最大規模のMDN「Shnakule」、多い時は4000ホストで構成

 5月末時点でBlue Coat Systemsが監視対象としていたMDNは395あり、1日あたり平均30~40のMDNが稼働していたという。このうち最も規模が大きいのは、同社が「Shnakule」と呼ぶネットワークだ。Shnakuleでは、ドライブ・バイ・ダウンロード攻撃、偽ウイルス対策ソフトや偽コーデックの配布、FirefoxやFlashの偽アップデート、偽warezなどの配信を行っている。

 Shnakuleを構成するホストは最小時で560ホスト、最大時で4357ホストにも上った。平均で2001ホストで構成されており、ドメイン数では100~200件で、さらにサブドメインも運用。サーバー数としては50~100件という。

上位10のMDNにおける固有ホスト数の推移

 レポートでは、Shnakuleはじめ、規模の大きい上位10のMDNについて、ホスト数やその推移グラフ、活動内容をまとめている。これには、偽ウイルス対策ソフトの「Ishabor」、ギャンブル関連マルウェアなどによって活動を開始する「Kulerib」、疑わしいリンクファーミングの「Rabricote」、偽ウイルス対策ソフトなどによって活動を開始する「Albircpana」といったものが含まれ、一部は短命なMDNもある。最近では、これらが実はShnakuleの一部だったこともわかってきたという。

 なお、MDNの名称は、各地の神話に登場する邪神の名称をベースに、アルファベットを付加して「いかにも悪者っぽい名前」を造語しているとした。

 Blue Coat Systemsでは、ShnakuleのMDNを構成するサイト群を視覚化。
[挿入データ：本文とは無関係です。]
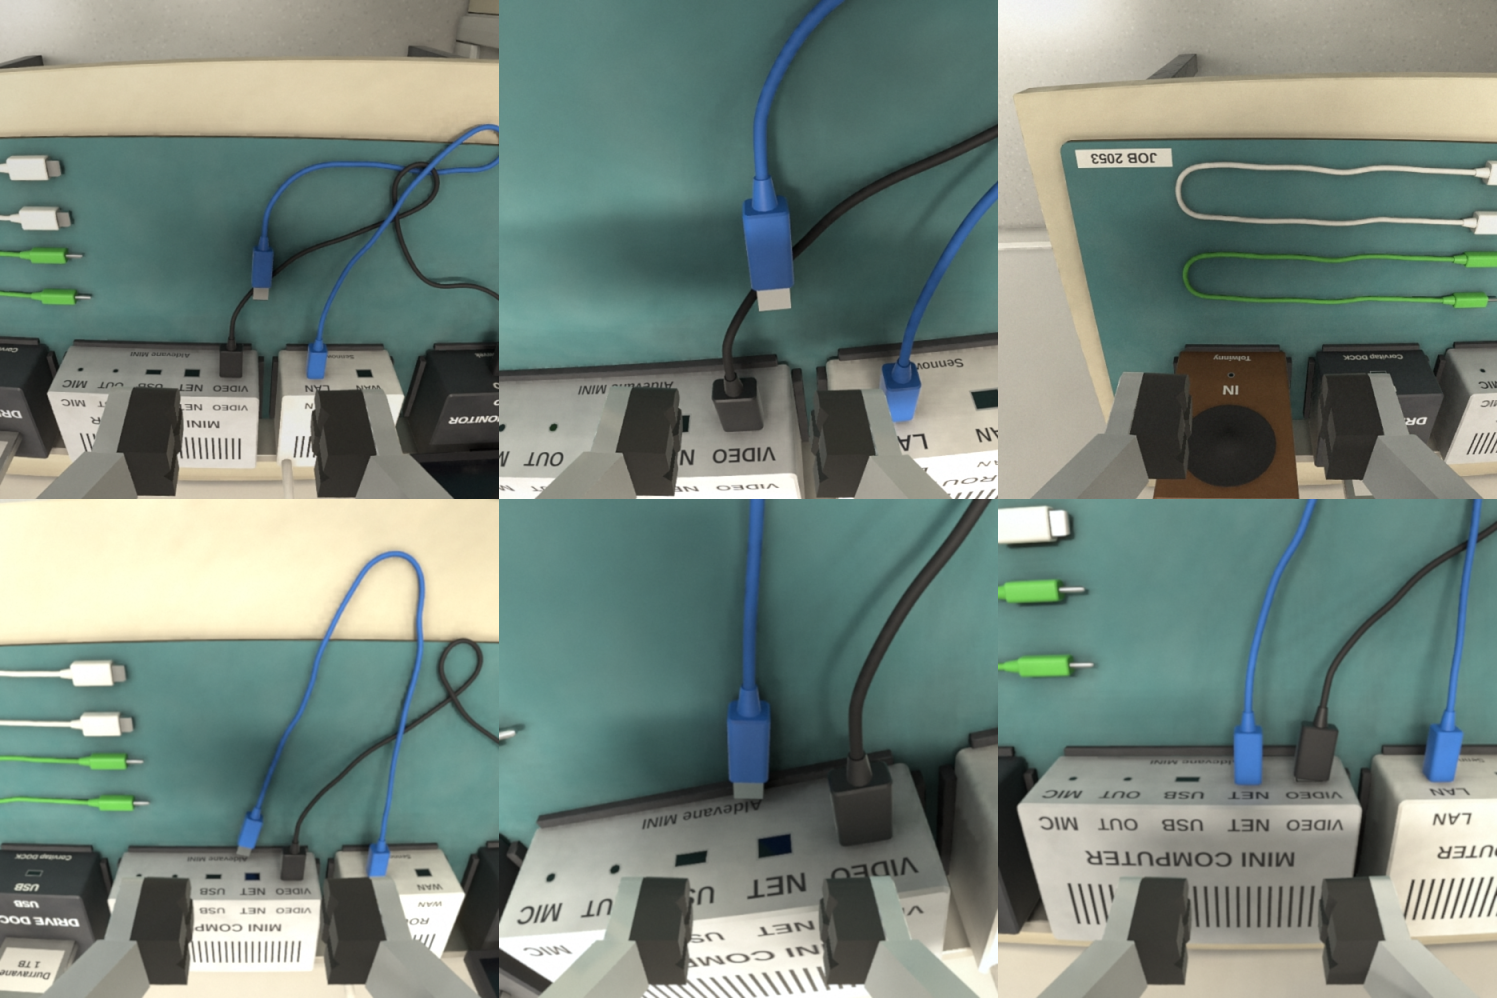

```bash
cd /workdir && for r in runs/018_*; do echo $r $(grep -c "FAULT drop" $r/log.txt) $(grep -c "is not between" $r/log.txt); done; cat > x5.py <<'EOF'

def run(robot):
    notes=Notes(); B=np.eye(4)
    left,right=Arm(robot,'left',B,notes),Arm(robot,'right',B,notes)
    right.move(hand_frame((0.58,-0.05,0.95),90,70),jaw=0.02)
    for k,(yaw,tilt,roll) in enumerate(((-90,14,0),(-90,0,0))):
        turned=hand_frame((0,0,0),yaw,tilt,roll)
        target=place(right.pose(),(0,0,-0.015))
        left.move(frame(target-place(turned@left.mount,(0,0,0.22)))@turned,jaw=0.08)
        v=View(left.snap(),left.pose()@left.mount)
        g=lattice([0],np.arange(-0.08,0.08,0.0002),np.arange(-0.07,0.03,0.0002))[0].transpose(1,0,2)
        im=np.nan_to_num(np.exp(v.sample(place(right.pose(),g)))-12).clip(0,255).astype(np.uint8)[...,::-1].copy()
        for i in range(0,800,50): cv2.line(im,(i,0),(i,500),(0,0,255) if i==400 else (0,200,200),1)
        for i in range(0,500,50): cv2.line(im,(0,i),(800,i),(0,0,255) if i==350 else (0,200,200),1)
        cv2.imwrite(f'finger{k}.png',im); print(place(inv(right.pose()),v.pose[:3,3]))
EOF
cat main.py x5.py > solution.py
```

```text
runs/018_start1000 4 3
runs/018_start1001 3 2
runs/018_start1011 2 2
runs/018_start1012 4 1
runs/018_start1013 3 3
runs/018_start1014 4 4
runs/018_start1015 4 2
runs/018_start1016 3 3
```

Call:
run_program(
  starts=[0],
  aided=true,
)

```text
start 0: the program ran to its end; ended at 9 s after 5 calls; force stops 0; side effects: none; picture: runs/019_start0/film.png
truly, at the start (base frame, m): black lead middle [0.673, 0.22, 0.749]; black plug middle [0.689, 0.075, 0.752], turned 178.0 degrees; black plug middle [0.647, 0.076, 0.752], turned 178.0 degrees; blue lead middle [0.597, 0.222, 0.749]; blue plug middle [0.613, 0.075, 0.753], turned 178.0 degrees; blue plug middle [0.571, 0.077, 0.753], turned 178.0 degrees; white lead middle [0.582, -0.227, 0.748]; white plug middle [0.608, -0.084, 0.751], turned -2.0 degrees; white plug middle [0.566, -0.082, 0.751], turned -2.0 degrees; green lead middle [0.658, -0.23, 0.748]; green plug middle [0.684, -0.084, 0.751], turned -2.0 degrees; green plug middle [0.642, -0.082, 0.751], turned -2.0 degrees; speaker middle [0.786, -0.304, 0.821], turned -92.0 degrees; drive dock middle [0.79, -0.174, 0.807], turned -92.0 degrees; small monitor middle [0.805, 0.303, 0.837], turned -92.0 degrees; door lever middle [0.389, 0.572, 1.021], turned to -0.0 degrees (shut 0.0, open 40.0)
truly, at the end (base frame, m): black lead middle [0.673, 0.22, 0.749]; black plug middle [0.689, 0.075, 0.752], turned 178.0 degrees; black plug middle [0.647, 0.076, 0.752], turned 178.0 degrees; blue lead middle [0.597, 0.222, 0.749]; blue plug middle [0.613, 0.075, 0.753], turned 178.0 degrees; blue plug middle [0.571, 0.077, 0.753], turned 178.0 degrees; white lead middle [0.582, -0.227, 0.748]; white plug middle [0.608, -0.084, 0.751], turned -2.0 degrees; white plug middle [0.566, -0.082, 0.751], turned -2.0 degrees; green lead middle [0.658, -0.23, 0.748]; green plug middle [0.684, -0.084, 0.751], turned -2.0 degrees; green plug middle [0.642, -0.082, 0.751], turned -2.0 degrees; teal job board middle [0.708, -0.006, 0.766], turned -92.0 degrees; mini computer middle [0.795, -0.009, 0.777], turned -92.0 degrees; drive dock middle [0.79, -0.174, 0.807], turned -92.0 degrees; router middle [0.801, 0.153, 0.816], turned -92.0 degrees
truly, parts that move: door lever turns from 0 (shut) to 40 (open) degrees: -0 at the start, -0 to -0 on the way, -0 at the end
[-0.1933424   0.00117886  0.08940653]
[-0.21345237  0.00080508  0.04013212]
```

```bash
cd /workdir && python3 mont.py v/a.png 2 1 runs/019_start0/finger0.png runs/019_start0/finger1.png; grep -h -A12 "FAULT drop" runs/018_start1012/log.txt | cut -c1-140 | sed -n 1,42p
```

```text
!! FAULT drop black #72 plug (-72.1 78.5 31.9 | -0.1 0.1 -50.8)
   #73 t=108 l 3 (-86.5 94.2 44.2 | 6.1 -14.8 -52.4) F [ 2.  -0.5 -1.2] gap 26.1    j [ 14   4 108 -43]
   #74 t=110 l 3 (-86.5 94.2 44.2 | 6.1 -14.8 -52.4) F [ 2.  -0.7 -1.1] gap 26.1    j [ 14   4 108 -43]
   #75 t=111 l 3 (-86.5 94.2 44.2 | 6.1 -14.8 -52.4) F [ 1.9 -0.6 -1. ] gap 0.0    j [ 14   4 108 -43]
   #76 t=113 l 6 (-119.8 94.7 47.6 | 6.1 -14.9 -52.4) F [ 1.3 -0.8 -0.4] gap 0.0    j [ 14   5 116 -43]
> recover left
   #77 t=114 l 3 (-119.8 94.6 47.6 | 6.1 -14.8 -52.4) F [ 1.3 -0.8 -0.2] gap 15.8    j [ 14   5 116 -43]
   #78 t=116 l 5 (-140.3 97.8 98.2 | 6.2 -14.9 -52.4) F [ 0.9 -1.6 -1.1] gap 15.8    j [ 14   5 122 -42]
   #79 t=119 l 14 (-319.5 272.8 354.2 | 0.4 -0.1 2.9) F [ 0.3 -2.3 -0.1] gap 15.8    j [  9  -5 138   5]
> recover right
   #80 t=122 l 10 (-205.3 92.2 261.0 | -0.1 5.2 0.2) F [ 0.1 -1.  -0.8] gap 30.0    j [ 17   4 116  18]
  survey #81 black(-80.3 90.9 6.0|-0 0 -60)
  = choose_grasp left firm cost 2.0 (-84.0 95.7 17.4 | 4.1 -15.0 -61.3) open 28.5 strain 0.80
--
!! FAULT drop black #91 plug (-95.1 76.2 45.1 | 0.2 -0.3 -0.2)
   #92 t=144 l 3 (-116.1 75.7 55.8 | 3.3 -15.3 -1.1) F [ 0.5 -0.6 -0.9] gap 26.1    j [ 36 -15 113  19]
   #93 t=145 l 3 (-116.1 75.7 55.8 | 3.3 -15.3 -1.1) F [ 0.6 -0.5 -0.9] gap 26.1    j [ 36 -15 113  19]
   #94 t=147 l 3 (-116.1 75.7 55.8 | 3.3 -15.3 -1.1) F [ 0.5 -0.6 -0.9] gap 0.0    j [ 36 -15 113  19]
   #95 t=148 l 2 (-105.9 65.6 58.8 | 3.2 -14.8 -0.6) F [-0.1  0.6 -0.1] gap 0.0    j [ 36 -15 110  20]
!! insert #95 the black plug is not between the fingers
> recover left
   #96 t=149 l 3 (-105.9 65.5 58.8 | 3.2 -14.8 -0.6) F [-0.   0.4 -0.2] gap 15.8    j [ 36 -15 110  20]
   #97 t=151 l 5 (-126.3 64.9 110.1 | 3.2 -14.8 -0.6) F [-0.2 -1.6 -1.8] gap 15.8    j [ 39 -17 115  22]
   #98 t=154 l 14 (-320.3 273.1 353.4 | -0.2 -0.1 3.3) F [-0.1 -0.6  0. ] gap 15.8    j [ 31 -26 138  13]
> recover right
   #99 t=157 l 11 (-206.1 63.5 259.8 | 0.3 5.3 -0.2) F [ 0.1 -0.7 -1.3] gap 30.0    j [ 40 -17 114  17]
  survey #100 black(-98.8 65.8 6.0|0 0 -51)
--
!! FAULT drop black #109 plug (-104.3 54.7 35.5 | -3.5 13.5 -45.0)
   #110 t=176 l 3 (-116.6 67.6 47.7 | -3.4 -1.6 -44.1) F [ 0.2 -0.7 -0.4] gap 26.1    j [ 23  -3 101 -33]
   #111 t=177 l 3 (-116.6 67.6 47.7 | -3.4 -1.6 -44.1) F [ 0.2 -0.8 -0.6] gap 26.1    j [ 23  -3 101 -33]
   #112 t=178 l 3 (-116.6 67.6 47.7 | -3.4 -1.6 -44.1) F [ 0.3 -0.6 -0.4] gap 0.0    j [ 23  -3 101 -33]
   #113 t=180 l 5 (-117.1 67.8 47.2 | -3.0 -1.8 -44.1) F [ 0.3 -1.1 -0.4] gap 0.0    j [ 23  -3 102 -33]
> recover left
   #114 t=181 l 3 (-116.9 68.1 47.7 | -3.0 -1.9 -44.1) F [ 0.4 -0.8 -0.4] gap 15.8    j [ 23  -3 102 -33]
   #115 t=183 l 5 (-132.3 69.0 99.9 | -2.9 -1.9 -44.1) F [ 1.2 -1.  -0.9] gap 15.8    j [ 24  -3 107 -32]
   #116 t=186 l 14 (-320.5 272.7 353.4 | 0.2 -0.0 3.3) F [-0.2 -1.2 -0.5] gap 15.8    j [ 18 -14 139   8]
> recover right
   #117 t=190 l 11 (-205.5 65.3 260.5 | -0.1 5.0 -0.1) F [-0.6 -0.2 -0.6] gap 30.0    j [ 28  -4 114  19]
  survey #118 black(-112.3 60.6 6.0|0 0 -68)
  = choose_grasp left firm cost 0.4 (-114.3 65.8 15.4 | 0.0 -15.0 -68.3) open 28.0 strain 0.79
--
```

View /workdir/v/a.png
GoogleやFacebook、Hotmailなどの大手サイトや、本来はマルウェアと無関係でほとんど無害だというな数多くのリンクサイトから、実際の脅威となるサイトへと誘導されていく流れを図に描き出している。ただし、リンクサイトの中には多くの経路が集中するサイトも一部存在しており、こうしたサイトの監視・分析も必要だとしている。

ShnakuleのMDNを構成するサイトを視覚化した図。赤が脅威サイト、黄がリンクサイト、緑が検索サイト/ウェブメールサイトなど

 Larsen氏はMDNの攻撃から身を守る方法のたとえとして、「大きなシマウマの群れに属することで、ライオンに捕食される危険性が低下する」と説明。WebPulseは7500万人以上のユーザーが参加してウェブを観測している「最大のシマウマの群れ」であるとともに、ライオン(MDN)を自動的に追跡してブロックできると述べ、自社セキュリティサービスの有用性もアピールした。